Danach tauchte Álvaro Paredes verletzt für einige Tage ab, gab über Youtube eine Erklärung zum Überfall auf ihn ab. Dann stellte er sich.
Besuchszeit
Wir sind zu viert, unter uns auch Jaime Guevara, ein bekannter anarchistischer Protestsänger aus Quito. Wir geben unsere Pässe ab, werden höchst ordentlich in das Besucherbuch eingetragen und anschließend ziemlich oberflächlich abgetastet und durchsucht. Obwohl man in diesem Knast sowohl Zugang zum Internet und teilweise in Besitz von Handys ist, müssen wir Handys, Kameras etc. draussen lassen. Nachdem wir die zweite Gittertür durchschritten haben, erwartet uns Álvaro bereits. Nach Umarmungen und Vorstellung, überlasse ich ihm eine Antifafahne aus der BRD. Die Freude ist ihm an zu sehen. Auch Schokolade, Chips und andere Aufmerksamkeiten wechseln ihren Besitzer.
Álvaro macht einen optimistischen Eindruck, obwohl sich die Solidaritätsgruppe faktisch aufgelöst hat und seine politische Gruppe »Brigada Antifascista Quito« sich in Auflösung befindet. Auch die vorangegangenen Gerichtstermine waren eher ein Desaster, nicht zuletzt wegen Anwälten, die offensichtlich falsch in ihrer Einschätzung lagen.
Álvaro erzähl fast eine Stunde über den aktuellen Stand seines Verfahrens, über den Aufbau seiner Prozessstrategie und neue Zeug_innen etc. Scheint, als habe der neue Anwalt mehr Untersuchungen angestellt, als verfüge er über bessere Kontakte zum Gericht und kennt sich mit der Art und Weise von Korruption aus, die hier vor allem in der Justiz tief verwurzelt ist.

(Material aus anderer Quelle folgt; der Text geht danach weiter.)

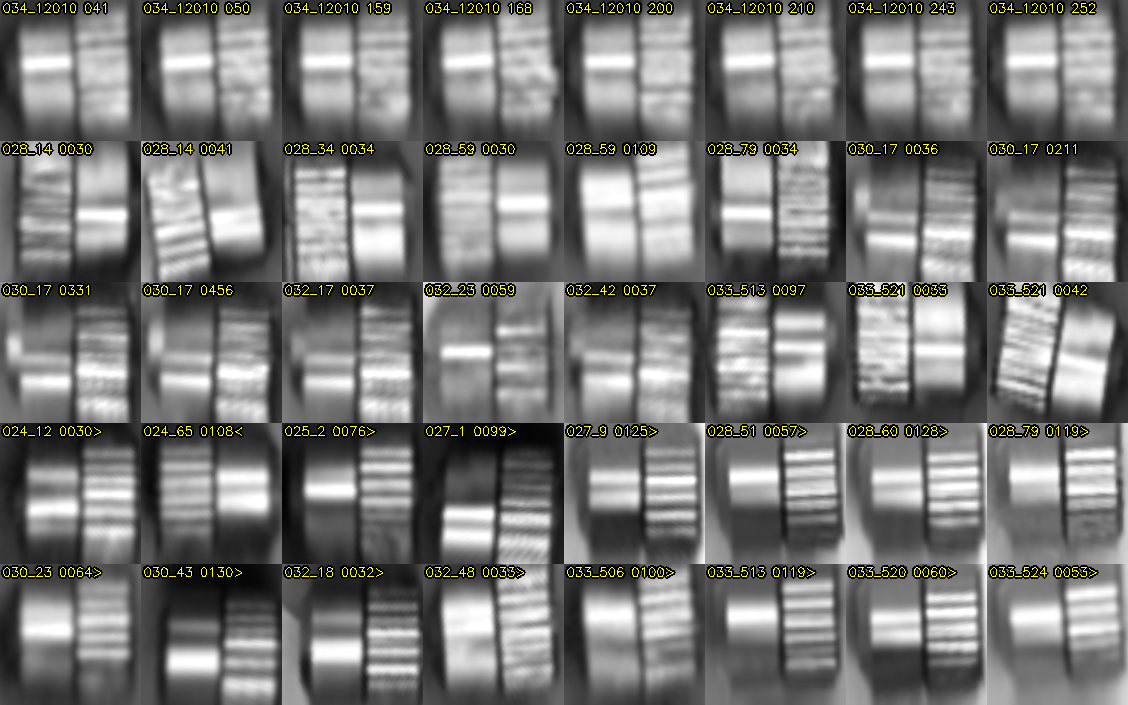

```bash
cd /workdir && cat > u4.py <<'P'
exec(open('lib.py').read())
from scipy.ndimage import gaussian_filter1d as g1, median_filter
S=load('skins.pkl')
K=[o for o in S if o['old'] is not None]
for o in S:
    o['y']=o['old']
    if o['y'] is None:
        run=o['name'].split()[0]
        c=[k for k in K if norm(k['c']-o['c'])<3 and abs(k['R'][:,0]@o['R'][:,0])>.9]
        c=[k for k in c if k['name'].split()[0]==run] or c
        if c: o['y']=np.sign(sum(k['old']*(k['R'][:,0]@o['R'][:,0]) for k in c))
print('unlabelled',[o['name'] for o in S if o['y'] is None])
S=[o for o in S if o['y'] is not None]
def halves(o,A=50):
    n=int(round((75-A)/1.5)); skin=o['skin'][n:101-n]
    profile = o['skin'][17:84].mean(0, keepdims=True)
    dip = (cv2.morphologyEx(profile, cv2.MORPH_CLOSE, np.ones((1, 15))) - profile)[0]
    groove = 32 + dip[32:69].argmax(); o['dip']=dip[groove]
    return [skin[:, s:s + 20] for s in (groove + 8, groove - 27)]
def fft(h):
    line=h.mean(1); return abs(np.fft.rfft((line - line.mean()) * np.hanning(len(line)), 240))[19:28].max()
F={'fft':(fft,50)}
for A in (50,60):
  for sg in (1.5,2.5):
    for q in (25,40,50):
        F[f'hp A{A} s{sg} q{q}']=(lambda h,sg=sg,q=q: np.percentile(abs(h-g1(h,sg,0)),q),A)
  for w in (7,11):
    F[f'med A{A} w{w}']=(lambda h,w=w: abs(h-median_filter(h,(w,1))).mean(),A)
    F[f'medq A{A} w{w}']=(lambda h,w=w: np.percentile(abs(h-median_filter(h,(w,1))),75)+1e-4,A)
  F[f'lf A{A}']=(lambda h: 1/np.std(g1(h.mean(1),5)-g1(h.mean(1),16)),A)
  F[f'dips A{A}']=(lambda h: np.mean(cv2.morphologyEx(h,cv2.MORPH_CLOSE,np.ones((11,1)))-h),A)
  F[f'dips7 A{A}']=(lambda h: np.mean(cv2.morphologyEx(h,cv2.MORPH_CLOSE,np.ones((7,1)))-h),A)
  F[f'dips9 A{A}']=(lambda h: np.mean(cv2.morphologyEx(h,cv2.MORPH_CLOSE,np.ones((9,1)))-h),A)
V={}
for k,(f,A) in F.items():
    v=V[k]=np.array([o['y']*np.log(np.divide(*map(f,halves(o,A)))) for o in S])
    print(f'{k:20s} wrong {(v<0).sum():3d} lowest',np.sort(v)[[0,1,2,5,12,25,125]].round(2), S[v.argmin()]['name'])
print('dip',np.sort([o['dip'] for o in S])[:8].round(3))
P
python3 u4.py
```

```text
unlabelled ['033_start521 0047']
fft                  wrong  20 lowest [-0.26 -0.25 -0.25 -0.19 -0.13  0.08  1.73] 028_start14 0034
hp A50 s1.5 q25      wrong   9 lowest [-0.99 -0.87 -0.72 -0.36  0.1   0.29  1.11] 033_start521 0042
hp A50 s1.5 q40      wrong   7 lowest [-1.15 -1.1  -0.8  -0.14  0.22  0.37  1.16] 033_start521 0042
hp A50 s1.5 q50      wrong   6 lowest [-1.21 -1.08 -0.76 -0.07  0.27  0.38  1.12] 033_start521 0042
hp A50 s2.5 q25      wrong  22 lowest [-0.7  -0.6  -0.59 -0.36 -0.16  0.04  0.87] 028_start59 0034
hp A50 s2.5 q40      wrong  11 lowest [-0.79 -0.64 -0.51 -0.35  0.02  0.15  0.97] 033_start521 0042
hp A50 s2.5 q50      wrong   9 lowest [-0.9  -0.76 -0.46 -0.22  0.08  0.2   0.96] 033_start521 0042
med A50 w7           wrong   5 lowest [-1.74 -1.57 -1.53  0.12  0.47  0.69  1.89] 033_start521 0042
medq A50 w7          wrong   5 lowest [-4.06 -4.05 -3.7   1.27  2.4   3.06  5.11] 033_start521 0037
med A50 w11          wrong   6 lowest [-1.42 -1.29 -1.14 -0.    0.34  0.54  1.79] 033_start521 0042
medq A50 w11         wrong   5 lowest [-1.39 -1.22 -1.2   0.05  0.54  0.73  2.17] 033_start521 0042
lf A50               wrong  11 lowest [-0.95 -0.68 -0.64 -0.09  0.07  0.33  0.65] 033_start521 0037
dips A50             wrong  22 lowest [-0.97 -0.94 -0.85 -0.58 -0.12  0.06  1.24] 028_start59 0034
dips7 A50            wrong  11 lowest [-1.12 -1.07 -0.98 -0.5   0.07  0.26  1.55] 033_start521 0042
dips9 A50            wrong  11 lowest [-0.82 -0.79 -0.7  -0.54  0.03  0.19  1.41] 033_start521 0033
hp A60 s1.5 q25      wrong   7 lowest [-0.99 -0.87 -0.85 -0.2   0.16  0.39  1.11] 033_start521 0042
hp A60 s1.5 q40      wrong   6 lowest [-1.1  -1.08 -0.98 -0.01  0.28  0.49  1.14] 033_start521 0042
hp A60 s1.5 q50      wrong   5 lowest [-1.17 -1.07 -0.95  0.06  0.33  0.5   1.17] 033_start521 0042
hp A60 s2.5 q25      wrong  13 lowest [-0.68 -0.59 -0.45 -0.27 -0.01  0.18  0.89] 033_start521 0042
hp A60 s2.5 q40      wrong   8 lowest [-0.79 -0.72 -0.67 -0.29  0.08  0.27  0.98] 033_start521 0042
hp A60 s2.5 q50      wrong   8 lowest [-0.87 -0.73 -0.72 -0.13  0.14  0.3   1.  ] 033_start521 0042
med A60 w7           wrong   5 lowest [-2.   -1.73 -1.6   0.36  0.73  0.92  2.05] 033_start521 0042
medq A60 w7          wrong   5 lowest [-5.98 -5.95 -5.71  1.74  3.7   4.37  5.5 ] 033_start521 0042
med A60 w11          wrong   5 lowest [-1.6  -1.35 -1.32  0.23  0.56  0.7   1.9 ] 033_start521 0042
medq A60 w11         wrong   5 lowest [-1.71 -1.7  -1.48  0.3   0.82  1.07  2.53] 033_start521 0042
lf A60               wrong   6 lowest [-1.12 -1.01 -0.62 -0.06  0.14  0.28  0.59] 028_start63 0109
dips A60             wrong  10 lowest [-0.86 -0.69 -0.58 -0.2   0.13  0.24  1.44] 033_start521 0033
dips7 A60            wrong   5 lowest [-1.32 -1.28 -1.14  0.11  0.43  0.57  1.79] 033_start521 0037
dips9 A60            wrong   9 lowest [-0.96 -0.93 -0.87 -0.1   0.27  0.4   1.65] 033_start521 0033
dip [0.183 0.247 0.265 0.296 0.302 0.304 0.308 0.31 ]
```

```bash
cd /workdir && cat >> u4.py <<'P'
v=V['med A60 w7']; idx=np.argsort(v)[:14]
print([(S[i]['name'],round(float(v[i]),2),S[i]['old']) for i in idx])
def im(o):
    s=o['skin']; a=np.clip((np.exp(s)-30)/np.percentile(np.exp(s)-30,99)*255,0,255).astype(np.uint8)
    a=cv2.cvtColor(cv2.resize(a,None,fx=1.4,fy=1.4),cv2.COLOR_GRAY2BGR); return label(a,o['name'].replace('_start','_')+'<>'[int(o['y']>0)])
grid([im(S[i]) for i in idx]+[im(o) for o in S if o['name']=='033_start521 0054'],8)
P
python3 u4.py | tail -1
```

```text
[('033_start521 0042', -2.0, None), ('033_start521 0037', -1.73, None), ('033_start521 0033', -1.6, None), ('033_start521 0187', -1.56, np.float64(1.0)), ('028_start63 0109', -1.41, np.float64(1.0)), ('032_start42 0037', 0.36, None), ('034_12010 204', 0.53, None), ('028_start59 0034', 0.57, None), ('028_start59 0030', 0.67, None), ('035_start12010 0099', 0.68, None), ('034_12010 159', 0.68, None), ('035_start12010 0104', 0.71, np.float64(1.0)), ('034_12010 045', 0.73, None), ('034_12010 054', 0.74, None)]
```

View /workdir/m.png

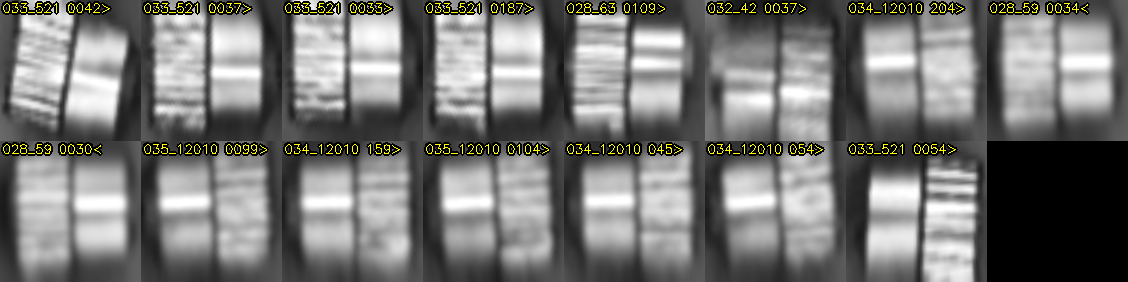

Korruption und Unabhängigkeit der Justiz
In der letzten Anhörung vor Gericht, hat die zuständige Richterin weder eine Beweisführung auf Seiten von Álvaro zugelassen und zusätzlich jeglichen Versuch der Anwälte vor Ort weitergehende Äusserungen zu tätigen, unterbrochen oder abgewürgt. Im Gegenzug konnten die Eltern des toten Faschisten sich offen selbst als Faschisten bezeichnen. Sie seien Nationalisten, wollten Ordnung etc. Kein Wort zur ANR [Acción Nacional Revolucionaria], der faschistischen Gruppe, die Álvaro nach dem Leben trachtete. Kein Wort über ihre guten Verbindungen zu Teilen der Polizei, kein Wort dazu, dass ein ehemaliger Fremdenlegionär die Jungfaschisten in Kampfsport trainierte. Kein Wort über ihre Aktionen der »sozialen Säuberungen« gegen Homosexuelle, Sexarbeiterinnen, Obdachlose und Linke. Das Gericht sowie große Teile der ecuadorianischen Gesellschaft haben keine Begrifflichkeit von Faschismus oder Nationalsozialismus. Es gibt zwar hier die politische Kategorie »rechts«, jedoch wird dies oftmals nur für die rechte politische Opposition oder Paramilitärs angewandt. Was Rechtskonservatismus, Diktaturen oder paramilitärische Aktionen der Polizei ideologisch und praktisch mit Faschismus zu tun haben, wird nicht gesehen. So fiel auch die Reaktion der Richterin und der Presse aus, die es nicht als Skandal empfanden, dass sich Rechte offen als Fans des Nationalsozialismus outen. Nicht selten heissen hier Menschen mit Vornamen »Hilter« oder »Jitler«.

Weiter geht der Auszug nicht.